Most of us find that people from other races look more similar to each other than people from our own race - a phenomenon dubbed the 'other race effect'. Sophie Lebrecht and colleagues reasoned that this perceptual bias could feed into people's implicit, non-conscious racial stereotypes. Now in an exciting new study they've shown that training people to distinguish among other-race faces can help reduce implicit racism.

Twenty White participants completed a test of their implicit racism towards African American people. As expected, the participants were quicker at identifying a negative word after presentation of an African American face than they were at identifying a positive word.

Half the students then received training in discriminating among African American faces, after which they re-took the implicit racism test and showed significantly reduced evidence of implicit racism. The other students, who acted as control group, were exposed to as many African American faces in the training period, but received no practice at discriminating among them. On re-testing, their implicit racism was unchanged.

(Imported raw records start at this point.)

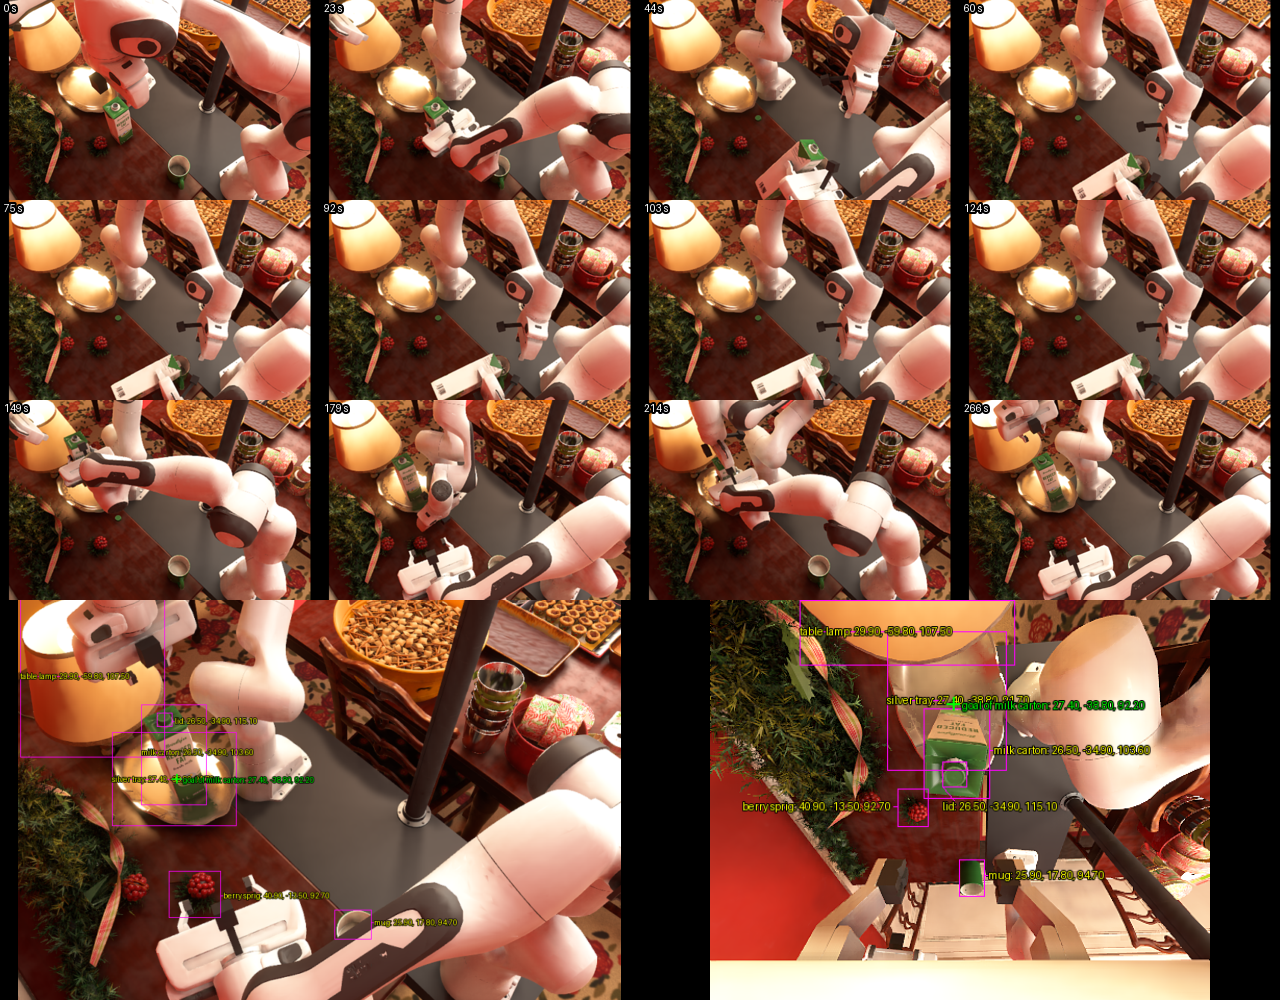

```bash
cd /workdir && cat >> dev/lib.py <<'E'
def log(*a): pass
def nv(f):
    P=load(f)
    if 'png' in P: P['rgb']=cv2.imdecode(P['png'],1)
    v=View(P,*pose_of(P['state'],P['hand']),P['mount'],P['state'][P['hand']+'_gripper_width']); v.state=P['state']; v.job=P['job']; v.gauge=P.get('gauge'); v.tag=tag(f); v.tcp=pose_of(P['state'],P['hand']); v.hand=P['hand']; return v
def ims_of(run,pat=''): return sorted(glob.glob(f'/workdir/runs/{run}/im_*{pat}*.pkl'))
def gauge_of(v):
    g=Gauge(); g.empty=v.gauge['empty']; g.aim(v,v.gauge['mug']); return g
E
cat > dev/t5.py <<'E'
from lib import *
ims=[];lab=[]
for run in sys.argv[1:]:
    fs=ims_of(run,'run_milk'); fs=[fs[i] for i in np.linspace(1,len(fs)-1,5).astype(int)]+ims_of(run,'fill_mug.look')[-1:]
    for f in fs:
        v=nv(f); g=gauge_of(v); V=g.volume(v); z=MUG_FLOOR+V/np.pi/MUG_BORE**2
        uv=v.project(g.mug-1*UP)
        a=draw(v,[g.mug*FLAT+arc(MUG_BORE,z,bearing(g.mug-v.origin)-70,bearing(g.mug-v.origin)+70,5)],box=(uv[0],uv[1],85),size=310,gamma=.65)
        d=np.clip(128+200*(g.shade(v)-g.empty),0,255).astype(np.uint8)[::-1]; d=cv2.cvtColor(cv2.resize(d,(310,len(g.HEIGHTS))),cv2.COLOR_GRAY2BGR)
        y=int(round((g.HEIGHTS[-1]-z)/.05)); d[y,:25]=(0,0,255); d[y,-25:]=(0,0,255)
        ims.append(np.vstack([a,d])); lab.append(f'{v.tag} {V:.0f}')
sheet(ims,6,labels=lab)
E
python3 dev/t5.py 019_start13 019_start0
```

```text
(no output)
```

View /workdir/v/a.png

The finding suggests that by improving people's ability to discriminate among other-race faces, their implicit racial biases can be reduced. This makes intuitive sense. After all, if people from a given race all seem to look alike, then it's not so hard to believe that they are similar in other ways too. In contrast, learning to see the visible differences between people of another race, makes it harder to lump them altogether in social and cultural ways.

"Our findings have great potential for how we understand and address the real-world consequences of racial stereotyping," the researchers said.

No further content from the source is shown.